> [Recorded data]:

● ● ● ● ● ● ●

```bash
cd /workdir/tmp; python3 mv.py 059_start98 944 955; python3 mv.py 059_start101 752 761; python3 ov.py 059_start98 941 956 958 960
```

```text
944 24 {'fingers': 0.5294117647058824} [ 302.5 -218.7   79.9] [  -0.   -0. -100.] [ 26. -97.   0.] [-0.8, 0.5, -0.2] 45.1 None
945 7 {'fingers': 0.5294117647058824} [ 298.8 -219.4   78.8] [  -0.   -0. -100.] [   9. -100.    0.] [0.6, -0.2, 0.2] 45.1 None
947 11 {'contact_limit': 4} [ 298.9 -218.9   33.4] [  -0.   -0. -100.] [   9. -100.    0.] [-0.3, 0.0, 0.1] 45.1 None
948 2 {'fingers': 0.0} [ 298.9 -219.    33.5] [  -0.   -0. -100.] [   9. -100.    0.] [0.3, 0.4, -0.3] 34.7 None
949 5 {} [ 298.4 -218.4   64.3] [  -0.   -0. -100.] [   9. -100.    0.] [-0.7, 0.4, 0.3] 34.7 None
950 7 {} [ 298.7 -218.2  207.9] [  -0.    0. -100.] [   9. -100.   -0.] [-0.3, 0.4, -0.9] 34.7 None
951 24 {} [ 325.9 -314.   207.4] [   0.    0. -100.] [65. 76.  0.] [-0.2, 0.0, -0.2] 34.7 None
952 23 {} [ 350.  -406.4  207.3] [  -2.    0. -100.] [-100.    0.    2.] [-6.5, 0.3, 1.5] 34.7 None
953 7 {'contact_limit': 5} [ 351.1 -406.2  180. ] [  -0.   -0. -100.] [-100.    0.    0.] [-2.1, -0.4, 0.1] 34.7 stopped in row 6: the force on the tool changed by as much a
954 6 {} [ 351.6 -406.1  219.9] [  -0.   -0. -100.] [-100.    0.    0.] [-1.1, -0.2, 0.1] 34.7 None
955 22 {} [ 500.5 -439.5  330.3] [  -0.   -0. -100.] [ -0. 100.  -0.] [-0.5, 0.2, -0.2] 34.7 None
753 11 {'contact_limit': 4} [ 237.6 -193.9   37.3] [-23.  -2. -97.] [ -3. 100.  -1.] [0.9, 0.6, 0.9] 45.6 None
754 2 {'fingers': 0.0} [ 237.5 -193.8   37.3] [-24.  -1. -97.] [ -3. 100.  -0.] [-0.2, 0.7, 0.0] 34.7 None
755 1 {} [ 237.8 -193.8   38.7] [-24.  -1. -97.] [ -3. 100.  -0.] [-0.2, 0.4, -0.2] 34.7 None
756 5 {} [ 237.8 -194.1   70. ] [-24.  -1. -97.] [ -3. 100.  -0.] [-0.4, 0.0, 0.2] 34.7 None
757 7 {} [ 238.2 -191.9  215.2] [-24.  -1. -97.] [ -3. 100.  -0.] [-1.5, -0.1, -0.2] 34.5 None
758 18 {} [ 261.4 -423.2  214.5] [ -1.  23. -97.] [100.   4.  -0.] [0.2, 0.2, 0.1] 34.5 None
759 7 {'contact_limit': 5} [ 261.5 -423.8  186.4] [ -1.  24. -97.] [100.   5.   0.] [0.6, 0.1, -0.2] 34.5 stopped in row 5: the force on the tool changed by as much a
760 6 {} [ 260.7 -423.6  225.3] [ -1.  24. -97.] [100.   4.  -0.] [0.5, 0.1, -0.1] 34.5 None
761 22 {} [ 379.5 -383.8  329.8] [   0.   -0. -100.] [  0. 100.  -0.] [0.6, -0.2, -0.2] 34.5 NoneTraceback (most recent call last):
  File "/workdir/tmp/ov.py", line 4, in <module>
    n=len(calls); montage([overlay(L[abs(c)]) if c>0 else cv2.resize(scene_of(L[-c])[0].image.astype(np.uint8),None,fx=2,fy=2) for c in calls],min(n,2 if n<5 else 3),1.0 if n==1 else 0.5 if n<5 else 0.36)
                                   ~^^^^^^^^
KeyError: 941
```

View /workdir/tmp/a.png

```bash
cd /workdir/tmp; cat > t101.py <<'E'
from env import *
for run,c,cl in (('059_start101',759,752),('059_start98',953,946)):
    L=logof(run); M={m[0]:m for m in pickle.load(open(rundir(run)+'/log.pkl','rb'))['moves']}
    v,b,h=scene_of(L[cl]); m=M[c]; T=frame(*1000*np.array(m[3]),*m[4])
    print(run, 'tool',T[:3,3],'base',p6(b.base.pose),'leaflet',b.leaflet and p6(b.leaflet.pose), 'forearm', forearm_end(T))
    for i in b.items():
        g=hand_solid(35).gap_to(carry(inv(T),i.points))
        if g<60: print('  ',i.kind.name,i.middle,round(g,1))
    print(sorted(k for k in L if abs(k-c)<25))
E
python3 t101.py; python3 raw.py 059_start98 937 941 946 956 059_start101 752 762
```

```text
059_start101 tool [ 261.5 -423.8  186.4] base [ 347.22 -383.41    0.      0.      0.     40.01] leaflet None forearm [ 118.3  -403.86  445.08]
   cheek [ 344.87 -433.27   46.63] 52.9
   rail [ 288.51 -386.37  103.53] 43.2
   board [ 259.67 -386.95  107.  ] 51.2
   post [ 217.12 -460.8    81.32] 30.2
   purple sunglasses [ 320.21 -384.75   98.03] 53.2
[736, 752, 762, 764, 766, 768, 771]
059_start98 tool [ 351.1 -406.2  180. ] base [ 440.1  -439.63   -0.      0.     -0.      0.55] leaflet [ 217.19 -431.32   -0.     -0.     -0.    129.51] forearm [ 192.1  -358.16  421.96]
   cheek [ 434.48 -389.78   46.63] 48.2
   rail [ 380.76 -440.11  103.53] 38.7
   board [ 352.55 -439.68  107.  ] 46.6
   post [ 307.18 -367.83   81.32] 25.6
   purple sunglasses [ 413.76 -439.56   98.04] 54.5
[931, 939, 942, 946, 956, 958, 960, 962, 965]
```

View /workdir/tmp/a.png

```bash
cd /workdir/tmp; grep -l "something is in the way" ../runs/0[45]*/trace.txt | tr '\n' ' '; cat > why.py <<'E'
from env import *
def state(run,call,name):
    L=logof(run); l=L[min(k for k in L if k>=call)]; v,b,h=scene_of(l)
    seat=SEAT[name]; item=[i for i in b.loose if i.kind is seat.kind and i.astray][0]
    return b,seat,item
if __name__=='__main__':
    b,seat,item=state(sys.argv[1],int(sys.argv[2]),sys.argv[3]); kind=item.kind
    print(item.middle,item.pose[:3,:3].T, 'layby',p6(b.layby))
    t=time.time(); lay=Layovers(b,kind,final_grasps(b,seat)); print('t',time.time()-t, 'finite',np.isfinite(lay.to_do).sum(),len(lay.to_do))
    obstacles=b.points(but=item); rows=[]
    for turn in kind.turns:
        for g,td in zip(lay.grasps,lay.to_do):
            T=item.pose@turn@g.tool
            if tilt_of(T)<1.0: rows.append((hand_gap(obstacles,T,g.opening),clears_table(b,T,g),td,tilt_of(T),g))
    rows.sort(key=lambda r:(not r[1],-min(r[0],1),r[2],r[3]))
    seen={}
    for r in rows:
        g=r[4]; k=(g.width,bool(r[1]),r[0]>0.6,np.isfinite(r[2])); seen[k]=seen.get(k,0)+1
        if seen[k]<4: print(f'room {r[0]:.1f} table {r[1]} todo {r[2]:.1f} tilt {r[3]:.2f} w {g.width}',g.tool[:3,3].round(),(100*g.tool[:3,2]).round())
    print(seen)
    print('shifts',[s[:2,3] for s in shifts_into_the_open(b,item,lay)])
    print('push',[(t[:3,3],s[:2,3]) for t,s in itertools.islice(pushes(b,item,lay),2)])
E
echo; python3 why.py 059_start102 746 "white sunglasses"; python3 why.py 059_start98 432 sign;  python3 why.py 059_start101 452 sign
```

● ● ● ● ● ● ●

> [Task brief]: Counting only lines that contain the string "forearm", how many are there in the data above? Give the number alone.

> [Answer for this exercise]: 3